Wood Tags
                                                      
                    Douglas-Fir
                   Pseudotsuga Menziesii

Note: due to a small market and limited demand we've had to temporarily suspend Wrapping Bags production. We do plan to revive this project in the future, but at this point the market just doesn't seem ready to embrace the concept at the level required for commercial success. For the next few years it's back to everyone making their own gift bags, which is easy to do!

Every Wrapping Bag comes complete with one of our original Douglas-fir wood gift tags, branded on both sides with our logo and space for "To" and "From" gift information. Each tag is hand crafted from recycled Douglas-fir timbers, reclaimed from building demolition sites. These wood tags make Wrapping Bags the world's most reusable form of gift wrap. Not only are the bags reusable, but so are the wood tags with erasable gift information.

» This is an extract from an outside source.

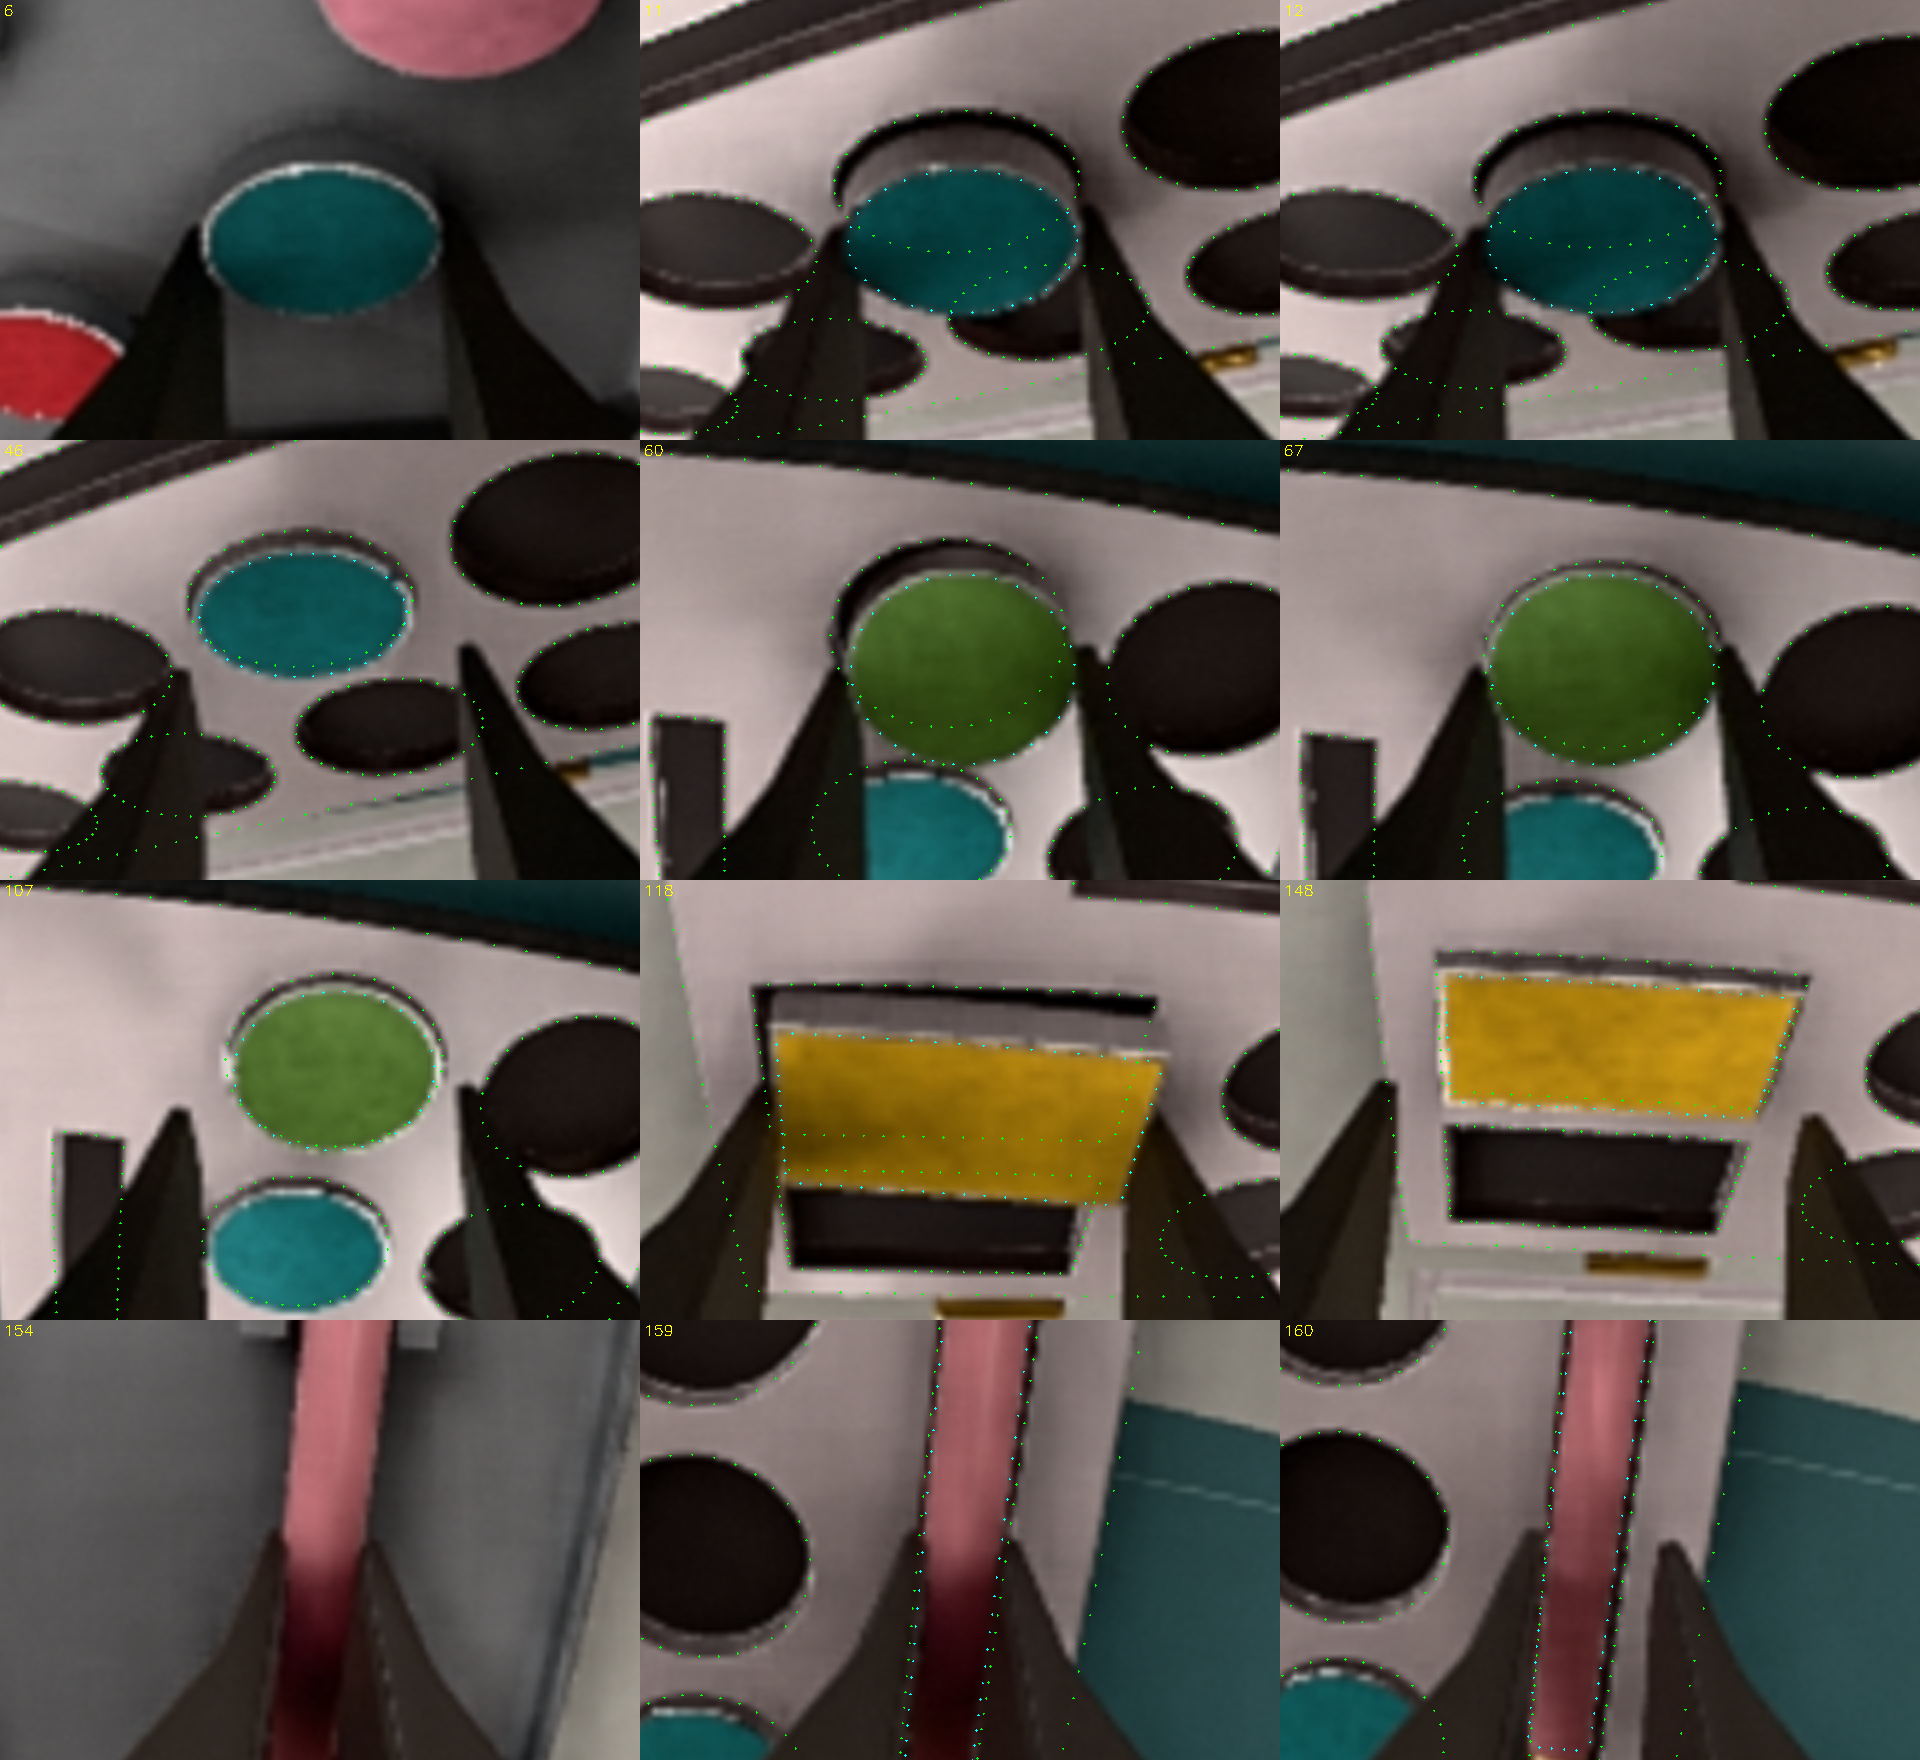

The lumber currently used in our tags is more than 100 year old first growth BC Douglas-fir. The timbers were originally used for whiskey barrel racks, which were then recycled for the renovation of the famous old Seagram's barrel works in Kitchener / Waterloo, Ontario into the award winning Seagram Lofts Condominium project in Uptown Waterloo. The excess material was headed for the landfill until it was salvaged by Wrapping Bags!

Unique Bag Number
Every Douglas-fir tag is branded on the back with a unique bag number. This number can be used with our Follow Your Bag service to follow your bag's gift giving progress around the world. If you are the first person to log a bag, you will also have the opportunity to give the bag a name.

Sand and Reuse
Each bag comes with two pieces of 80 grit sandpaper, making it easy and convenient to sand the "To" and "From" information off your tag and reuse it. Each piece of sandpaper can be used several times without removing it from the bag.

Douglas-fir, or pseudotsuga menziesii, is also commonly known as Coast Douglas-fir, Oregon Pine, Oregon Douglas-fir, Douglas Tree or Interior Douglas-fir. Interestingly, Douglas-fir is not a fir tree at all, but a "Pseudotsuga" or "False Hemlock".

Named after the Scottish botanist, David Douglas, who introduced many of BC's native conifers to Europe, the Douglas-fir can reach up to 85 meters in height in it's native west coast habitat and 42 meters in drier interior areas.

Douglas-fir can be identified by it's distinctive three-forked bracts between the scales on it's cones, flat fragrant and friendly needles (the boughs are soft to the touch when you run your hand up and down them) and furrowed bark. Cones are 5 to 11cm long and green when young, turning to brown as they age.

Douglas-fir has long been an extremely desirable tree for lumber due to it's characteristic density, stiffness, durability and strength.